Wichtiger als die Umlage ist meist die Frage, ob der Ausbauvertrag gut ist. Achten Sie in der Eigentümerversammlung auf den offenen Netzzugang, auf die Laufzeit etwaiger Exklusivvereinbarungen und darauf, wem das Netz nach der Errichtung gehört. Ein Vertrag, der Ihre Mieter dauerhaft an einen einzigen Anbieter bindet, schafft mehr Probleme, als das Entgelt an Einnahmen bringt.
Kurzprüfung vor der Abrechnung
- Wurde das Netz nach dem 1. Dezember 2021 errichtet?
- Reicht die Glasfaser bis in die Wohnung?
- Liegt eine schriftliche Bestätigung zum offenen Netzzugang vor?
- Ist eine öffentliche Förderung ausgeschlossen?
- Wurde die Umlage vereinbart oder rechtzeitig angekündigt?
- Liegt der Betrag bei höchstens 60 Euro im Jahr je Wohnung?
- Ist der Endzeitpunkt der Umlage notiert?
Können Sie eine dieser Fragen nicht mit Ja beantworten, setzen Sie das Entgelt nicht an. Die Voraussetzungen sind eng gefasst, und eine zu Unrecht umgelegte Position fällt spätestens dann auf, wenn Ihr Mieter sich informiert – die Regelung ist neu genug, dass darüber viel geschrieben wird. Im Zweifel ist der Verzicht auf sechzig Euro im Jahr die günstigere Entscheidung, verglichen mit einer Rückforderung über fünf Jahre samt der Diskussion über die übrigen Positionen Ihrer Abrechnung.
Häufige Fragen
Worauf muss ich beim Beschluss in der Eigentümerversammlung achten?
Klären Sie vor der Zustimmung, ob das Netz anderen Anbietern offensteht, wem es nach der Errichtung gehört, ob Fördermittel fließen und wie hoch die Kosten je Wohnung sind.
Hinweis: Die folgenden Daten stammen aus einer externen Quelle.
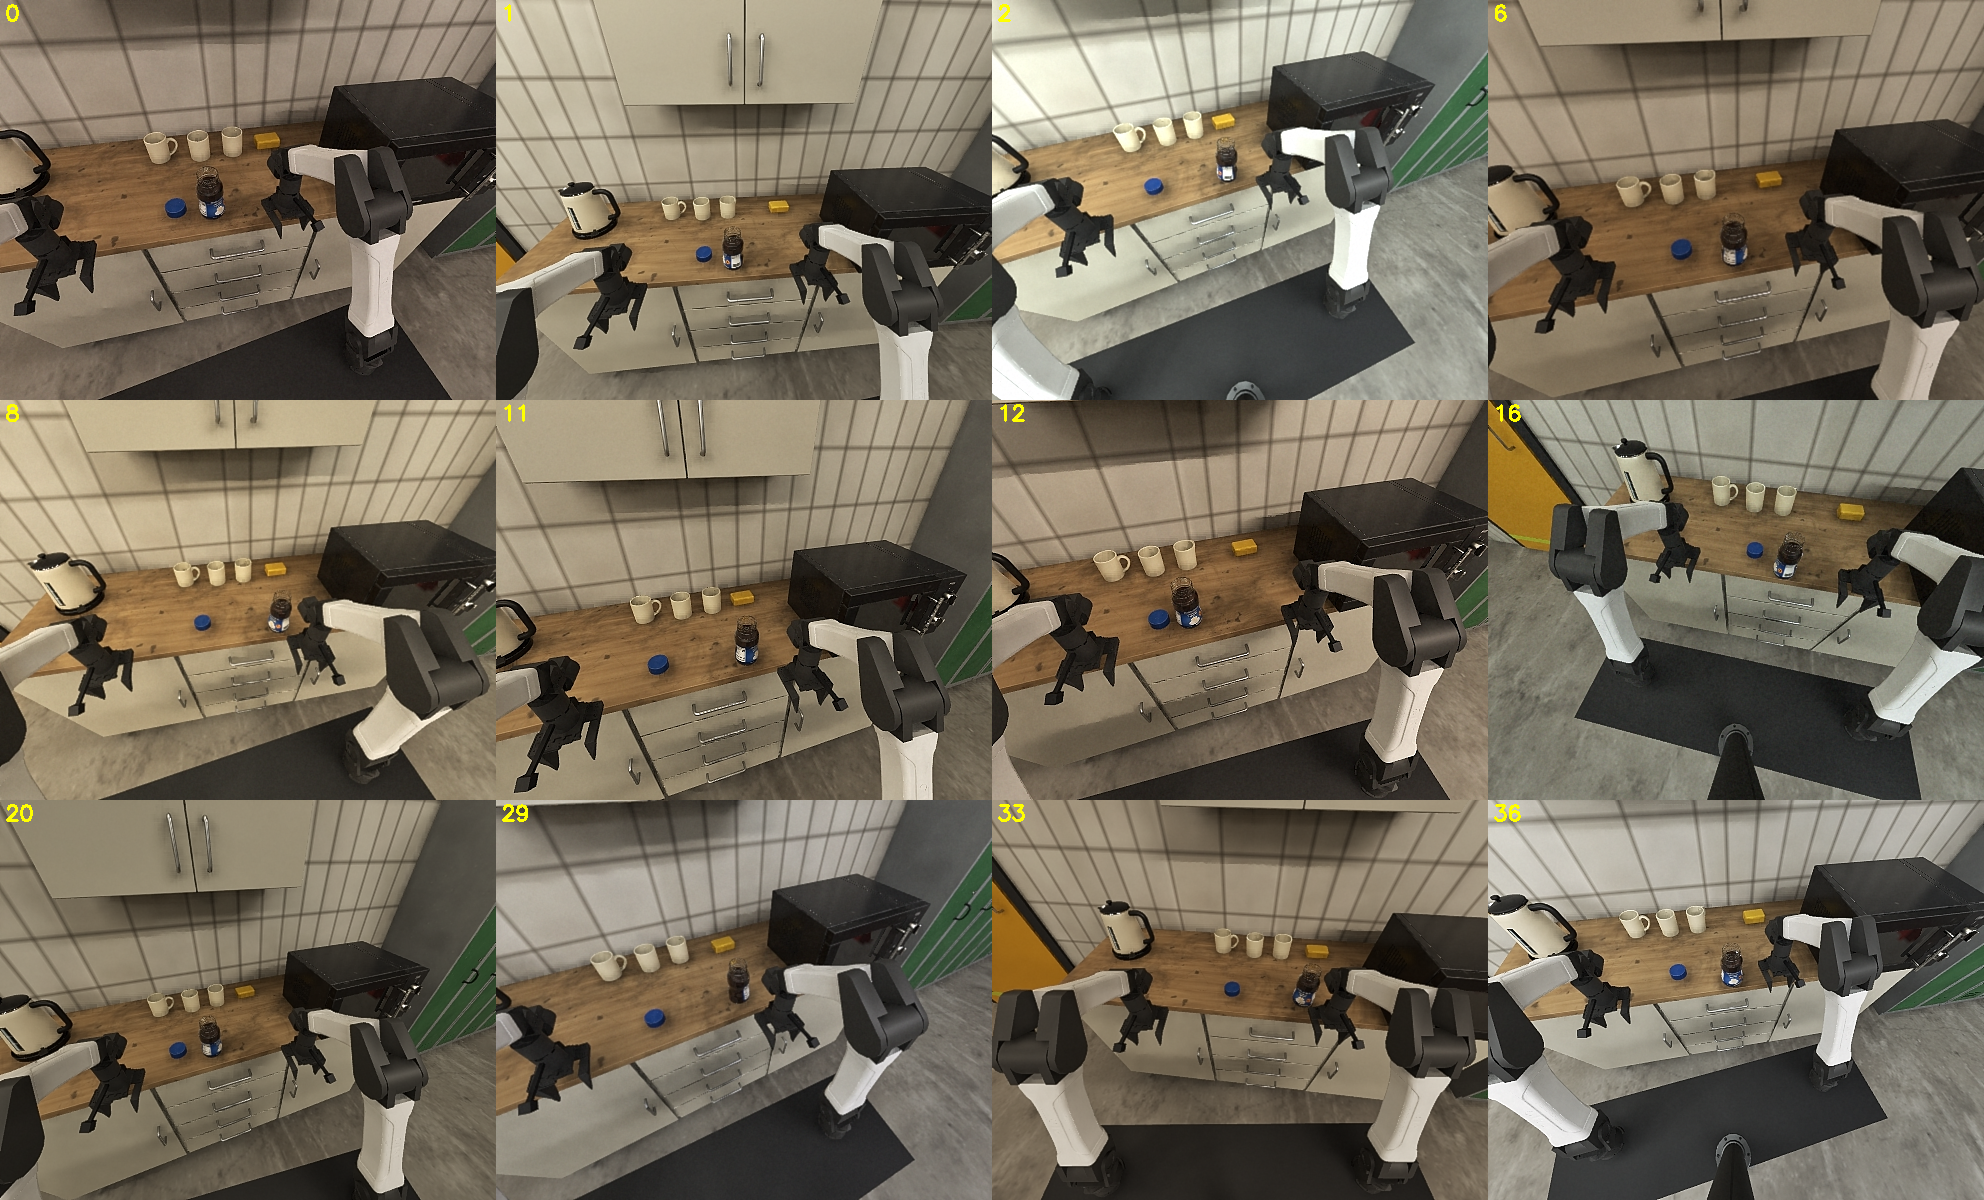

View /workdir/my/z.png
Lassen Sie die Antworten ins Protokoll aufnehmen – Sie brauchen sie später als Nachweis gegenüber Ihrem Mieter.
Wie hoch darf das Bereitstellungsentgelt sein?
Höchstens 60 Euro im Jahr je Wohnung, also fünf Euro monatlich. Der Betrag darf die tatsächlichen Kosten der Errichtung nicht übersteigen; ein Gewinnaufschlag ist unzulässig und macht die gesamte Position angreifbar.
Wie lange darf ich es umlegen?
In der Regel fünf Jahre ab Inbetriebnahme. Übersteigen die Kosten je Wohnung 300 Euro, kann die Dauer auf bis zu neun Jahre verlängert werden – der jährliche Höchstbetrag bleibt aber bei 60 Euro.
Was bedeutet offener Netzzugang?
Das Netz muss anderen Anbietern zu fairen Bedingungen offenstehen, damit Ihr Mieter seinen Anbieter frei wählen kann. Ein exklusiver Betreibervertrag schließt die Umlagefähigkeit aus. Lassen Sie sich die Voraussetzung vom Netzbetreiber schriftlich bestätigen.
Kann ich das Entgelt umlegen, wenn der Ausbau gefördert wurde?
Nein. Eine öffentliche Förderung schließt die Umlage aus, auch eine Teilförderung. Klären Sie das vor dem Beschluss in der Eigentümerversammlung.
Ersetzt das Bereitstellungsentgelt das entfallene Kabelprivileg?
Nein, es sind zwei verschiedene Sachverhalte. Ein bestehender Kabel-Sammelvertrag wird nicht dadurch umlagefähig, dass Sie ihn als Glasfaserentgelt bezeichnen. Das Entgelt deckt ausschließlich die Errichtung eines Glasfasernetzes im Gebäude ab.
Rechtsgrundlagen
- § 72 TKG – Bereitstellungsentgelt für gebäudeinterne Glasfasernetze
- § 2 Nr. 15 BetrKV – Gemeinschaftsantennenanlage und Breitbandnetz
- § 556 Abs. 1 BGB – Umlage nur bei Vereinbarung
- § 555b BGB – Abgrenzung zur Modernisierung
- §§ 195, 199 BGB – Verjährung des Rückforderungsanspruchs
Dieser Beitrag ersetzt keine Rechtsberatung. Maßgeblich ist immer, was in Ihrem Mietvertrag vereinbart ist.